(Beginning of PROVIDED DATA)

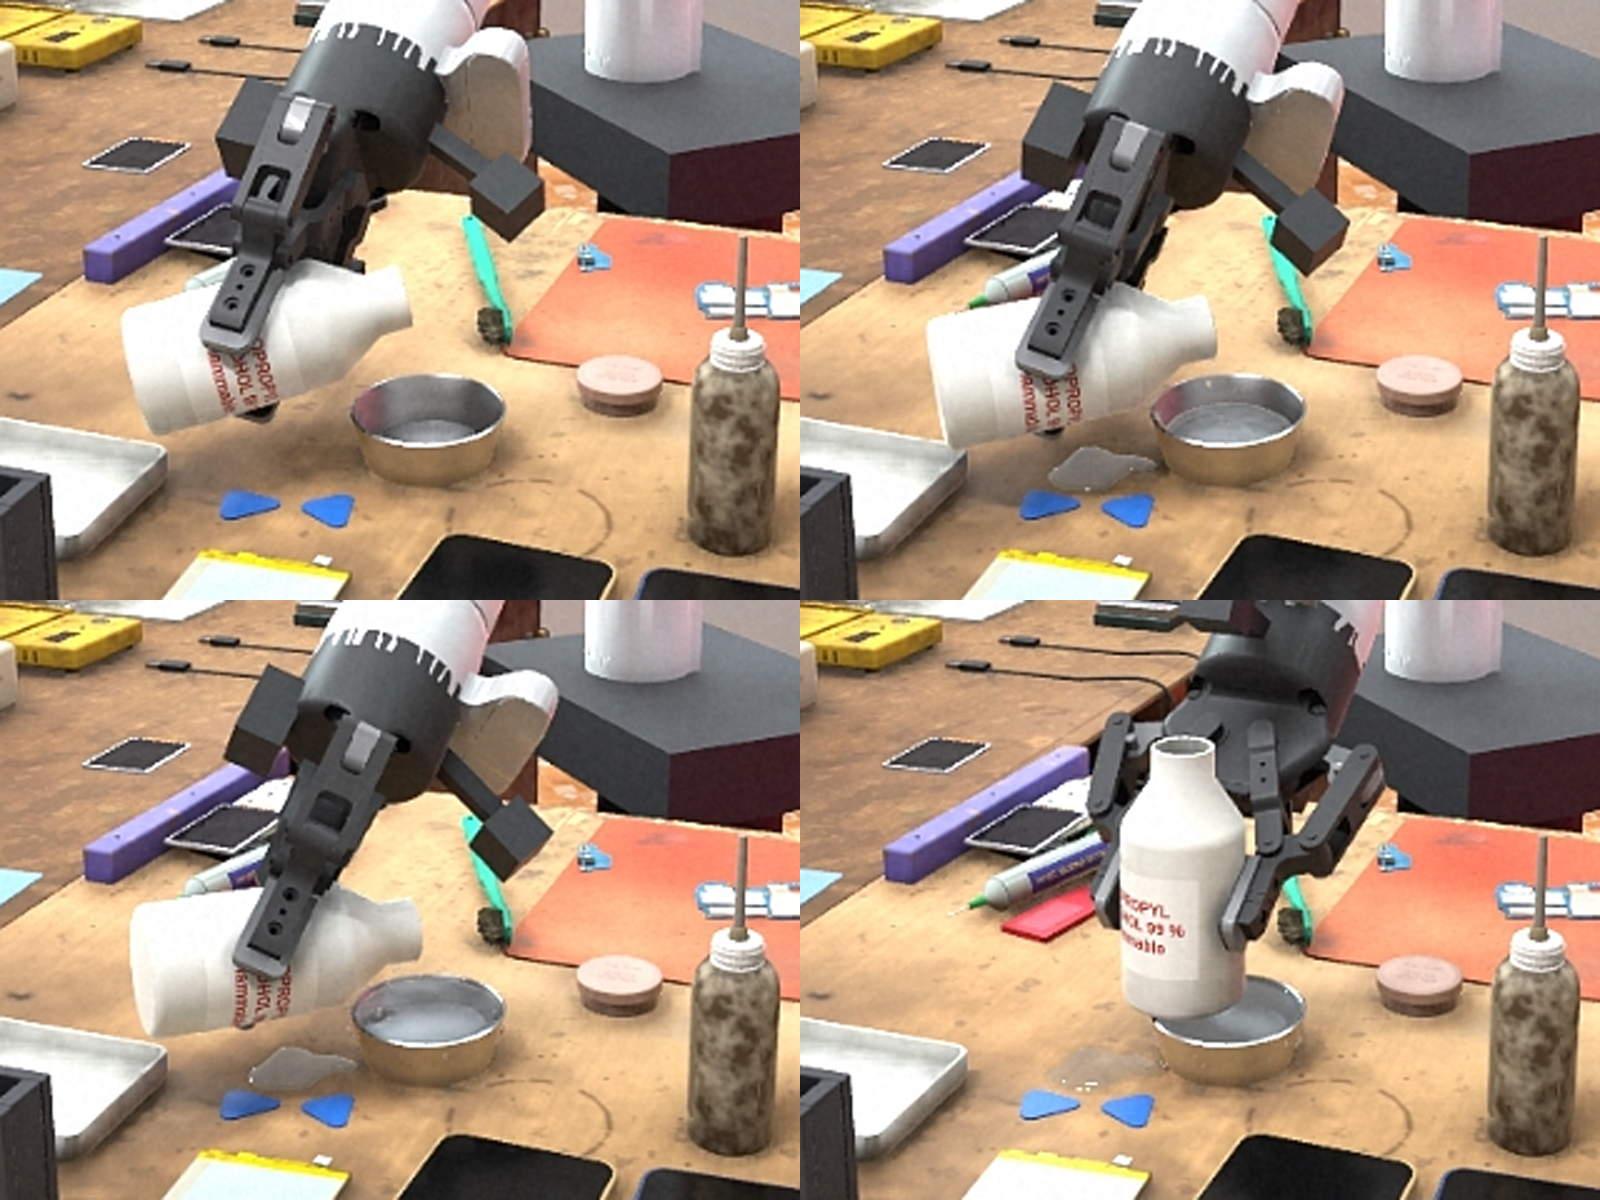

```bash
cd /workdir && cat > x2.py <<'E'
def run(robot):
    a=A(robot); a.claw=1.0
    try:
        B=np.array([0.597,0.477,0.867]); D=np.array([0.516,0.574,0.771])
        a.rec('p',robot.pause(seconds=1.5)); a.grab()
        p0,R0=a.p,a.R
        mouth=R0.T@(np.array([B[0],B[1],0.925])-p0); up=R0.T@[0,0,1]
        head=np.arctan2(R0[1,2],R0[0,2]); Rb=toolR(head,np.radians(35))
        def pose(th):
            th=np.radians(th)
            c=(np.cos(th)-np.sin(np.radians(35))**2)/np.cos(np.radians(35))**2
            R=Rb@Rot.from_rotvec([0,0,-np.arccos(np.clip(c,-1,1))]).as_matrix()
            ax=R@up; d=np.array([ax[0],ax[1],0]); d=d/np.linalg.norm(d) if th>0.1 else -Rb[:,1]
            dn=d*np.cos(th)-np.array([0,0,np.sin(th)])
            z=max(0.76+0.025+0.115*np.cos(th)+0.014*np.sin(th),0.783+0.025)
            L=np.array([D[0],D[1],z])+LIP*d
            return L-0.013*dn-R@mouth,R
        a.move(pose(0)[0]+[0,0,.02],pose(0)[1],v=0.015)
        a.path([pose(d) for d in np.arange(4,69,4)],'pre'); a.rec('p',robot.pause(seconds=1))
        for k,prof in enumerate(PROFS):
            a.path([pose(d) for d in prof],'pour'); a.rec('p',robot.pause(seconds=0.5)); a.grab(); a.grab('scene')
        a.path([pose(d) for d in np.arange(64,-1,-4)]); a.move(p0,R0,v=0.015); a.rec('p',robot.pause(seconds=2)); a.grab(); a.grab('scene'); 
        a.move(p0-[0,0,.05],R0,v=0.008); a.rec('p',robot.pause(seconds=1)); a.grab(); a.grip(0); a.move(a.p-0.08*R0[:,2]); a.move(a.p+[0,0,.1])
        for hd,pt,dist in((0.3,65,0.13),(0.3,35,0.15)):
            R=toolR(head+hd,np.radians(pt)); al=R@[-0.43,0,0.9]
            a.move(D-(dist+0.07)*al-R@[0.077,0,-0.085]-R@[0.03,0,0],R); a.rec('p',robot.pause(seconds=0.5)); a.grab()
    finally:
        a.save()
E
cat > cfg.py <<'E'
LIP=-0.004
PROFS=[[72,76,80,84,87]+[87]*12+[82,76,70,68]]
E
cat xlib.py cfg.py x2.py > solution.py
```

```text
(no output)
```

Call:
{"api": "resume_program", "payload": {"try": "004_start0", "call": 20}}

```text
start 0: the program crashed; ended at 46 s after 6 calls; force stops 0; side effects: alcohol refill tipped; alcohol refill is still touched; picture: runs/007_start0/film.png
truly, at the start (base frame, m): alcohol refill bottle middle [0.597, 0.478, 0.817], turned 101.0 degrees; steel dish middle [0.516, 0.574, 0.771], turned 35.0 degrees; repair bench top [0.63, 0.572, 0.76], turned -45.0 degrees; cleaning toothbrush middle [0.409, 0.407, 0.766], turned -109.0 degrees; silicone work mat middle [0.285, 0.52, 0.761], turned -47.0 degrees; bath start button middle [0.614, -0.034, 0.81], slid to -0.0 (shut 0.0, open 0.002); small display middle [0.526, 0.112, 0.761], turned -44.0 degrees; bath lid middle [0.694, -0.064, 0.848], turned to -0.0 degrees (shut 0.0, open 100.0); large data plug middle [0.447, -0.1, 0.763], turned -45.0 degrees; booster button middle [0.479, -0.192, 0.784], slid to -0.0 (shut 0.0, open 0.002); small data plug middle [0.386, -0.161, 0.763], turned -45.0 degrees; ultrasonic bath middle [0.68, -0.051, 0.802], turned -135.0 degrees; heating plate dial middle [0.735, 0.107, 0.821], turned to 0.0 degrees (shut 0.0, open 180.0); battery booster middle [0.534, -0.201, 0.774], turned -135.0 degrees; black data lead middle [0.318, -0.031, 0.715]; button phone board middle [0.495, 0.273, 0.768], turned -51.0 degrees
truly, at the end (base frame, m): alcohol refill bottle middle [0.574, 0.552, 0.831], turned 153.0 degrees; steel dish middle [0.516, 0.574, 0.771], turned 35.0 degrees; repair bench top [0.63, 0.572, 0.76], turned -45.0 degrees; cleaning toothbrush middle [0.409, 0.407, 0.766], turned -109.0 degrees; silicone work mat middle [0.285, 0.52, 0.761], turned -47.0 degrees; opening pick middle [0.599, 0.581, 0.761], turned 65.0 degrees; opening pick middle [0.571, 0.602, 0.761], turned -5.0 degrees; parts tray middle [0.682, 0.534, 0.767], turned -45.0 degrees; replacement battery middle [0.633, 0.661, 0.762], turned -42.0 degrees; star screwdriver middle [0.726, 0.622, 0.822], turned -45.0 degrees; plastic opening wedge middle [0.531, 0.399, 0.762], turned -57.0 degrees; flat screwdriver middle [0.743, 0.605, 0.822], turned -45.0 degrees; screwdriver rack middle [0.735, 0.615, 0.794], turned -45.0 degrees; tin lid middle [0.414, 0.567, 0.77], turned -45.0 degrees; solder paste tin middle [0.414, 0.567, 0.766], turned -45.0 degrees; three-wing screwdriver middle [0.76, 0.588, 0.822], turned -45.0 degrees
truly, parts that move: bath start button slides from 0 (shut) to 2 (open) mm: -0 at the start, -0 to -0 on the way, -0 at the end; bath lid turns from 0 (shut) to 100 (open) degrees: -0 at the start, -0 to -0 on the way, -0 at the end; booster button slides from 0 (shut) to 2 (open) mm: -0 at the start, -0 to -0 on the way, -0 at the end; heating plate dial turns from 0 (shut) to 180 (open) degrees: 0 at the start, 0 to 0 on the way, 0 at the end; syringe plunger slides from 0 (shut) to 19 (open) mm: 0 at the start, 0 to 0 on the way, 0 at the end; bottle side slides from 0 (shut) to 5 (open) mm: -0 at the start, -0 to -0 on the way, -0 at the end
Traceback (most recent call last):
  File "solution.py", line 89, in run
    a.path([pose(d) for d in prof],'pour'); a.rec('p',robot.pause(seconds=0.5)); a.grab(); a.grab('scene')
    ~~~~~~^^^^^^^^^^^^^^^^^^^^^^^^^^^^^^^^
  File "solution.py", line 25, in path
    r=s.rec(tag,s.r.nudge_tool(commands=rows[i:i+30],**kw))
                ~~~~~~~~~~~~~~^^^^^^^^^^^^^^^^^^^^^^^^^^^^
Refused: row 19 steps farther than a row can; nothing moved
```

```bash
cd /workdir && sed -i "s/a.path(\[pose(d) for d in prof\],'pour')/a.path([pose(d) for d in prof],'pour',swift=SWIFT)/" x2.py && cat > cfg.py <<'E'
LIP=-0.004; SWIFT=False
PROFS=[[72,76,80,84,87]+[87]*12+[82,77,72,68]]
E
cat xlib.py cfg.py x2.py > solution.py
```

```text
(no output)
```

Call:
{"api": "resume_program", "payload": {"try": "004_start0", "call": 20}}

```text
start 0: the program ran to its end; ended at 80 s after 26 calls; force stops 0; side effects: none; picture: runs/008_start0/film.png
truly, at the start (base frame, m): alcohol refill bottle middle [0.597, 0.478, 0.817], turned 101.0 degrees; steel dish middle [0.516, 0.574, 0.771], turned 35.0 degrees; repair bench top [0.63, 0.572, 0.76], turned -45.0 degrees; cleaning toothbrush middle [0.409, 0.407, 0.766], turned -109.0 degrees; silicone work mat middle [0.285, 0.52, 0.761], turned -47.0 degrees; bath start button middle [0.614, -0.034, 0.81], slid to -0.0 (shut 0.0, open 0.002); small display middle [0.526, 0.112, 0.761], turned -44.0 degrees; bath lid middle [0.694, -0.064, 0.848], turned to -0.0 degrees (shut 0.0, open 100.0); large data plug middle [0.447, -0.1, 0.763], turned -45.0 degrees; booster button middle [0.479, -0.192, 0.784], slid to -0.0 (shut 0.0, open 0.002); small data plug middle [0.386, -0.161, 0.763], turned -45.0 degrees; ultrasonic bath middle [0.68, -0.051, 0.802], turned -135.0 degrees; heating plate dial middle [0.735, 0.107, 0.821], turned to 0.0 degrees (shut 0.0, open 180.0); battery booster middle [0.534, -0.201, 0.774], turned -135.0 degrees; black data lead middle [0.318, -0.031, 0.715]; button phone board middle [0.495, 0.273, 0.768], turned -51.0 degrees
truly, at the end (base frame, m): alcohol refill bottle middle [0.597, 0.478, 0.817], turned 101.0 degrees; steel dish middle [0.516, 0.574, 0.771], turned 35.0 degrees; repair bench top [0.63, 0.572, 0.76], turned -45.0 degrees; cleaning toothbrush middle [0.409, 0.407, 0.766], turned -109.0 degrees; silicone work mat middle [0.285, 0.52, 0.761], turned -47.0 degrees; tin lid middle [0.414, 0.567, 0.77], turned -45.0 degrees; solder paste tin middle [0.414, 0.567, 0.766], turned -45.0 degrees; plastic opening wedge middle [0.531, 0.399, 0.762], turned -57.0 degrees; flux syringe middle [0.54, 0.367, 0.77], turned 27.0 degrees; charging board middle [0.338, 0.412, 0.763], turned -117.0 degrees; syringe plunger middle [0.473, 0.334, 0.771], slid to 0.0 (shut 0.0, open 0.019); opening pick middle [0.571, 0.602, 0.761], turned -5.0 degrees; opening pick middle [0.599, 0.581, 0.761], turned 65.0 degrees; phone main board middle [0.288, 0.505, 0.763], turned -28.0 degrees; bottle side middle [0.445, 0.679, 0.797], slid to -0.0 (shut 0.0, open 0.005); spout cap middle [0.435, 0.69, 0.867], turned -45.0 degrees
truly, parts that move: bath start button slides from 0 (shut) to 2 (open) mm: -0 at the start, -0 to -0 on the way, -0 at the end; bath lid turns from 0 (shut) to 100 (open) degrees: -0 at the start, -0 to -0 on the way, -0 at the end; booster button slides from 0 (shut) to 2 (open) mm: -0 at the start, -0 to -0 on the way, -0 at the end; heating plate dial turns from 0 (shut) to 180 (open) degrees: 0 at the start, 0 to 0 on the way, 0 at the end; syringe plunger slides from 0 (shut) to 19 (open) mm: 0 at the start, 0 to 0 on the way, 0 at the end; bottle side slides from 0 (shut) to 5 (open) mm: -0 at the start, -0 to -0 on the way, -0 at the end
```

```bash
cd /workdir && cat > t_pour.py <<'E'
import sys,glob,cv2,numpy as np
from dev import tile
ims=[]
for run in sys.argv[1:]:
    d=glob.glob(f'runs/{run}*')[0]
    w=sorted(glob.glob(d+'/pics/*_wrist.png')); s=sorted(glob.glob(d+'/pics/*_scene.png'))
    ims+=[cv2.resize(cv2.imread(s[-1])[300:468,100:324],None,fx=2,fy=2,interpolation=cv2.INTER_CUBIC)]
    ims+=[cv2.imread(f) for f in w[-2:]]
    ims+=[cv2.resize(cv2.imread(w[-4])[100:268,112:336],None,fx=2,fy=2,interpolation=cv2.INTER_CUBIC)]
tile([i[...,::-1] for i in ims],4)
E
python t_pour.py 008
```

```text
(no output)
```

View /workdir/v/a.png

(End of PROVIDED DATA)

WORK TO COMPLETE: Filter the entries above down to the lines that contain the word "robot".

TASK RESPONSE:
def run(robot):
    a=A(robot); a.claw=1.0
        a.rec('p',robot.pause(seconds=1.5)); a.grab()
        a.path([pose(d) for d in np.arange(4,69,4)],'pre'); a.rec('p',robot.pause(seconds=1))
            a.path([pose(d) for d in prof],'pour'); a.rec('p',robot.pause(seconds=0.5)); a.grab(); a.grab('scene')
        a.path([pose(d) for d in np.arange(64,-1,-4)]); a.move(p0,R0,v=0.015); a.rec('p',robot.pause(seconds=2)); a.grab(); a.grab('scene'); 
        a.move(p0-[0,0,.05],R0,v=0.008); a.rec('p',robot.pause(seconds=1)); a.grab(); a.grip(0); a.move(a.p-0.08*R0[:,2]); a.move(a.p+[0,0,.1])
            a.move(D-(dist+0.07)*al-R@[0.077,0,-0.085]-R@[0.03,0,0],R); a.rec('p',robot.pause(seconds=0.5)); a.grab()
    a.path([pose(d) for d in prof],'pour'); a.rec('p',robot.pause(seconds=0.5)); a.grab(); a.grab('scene')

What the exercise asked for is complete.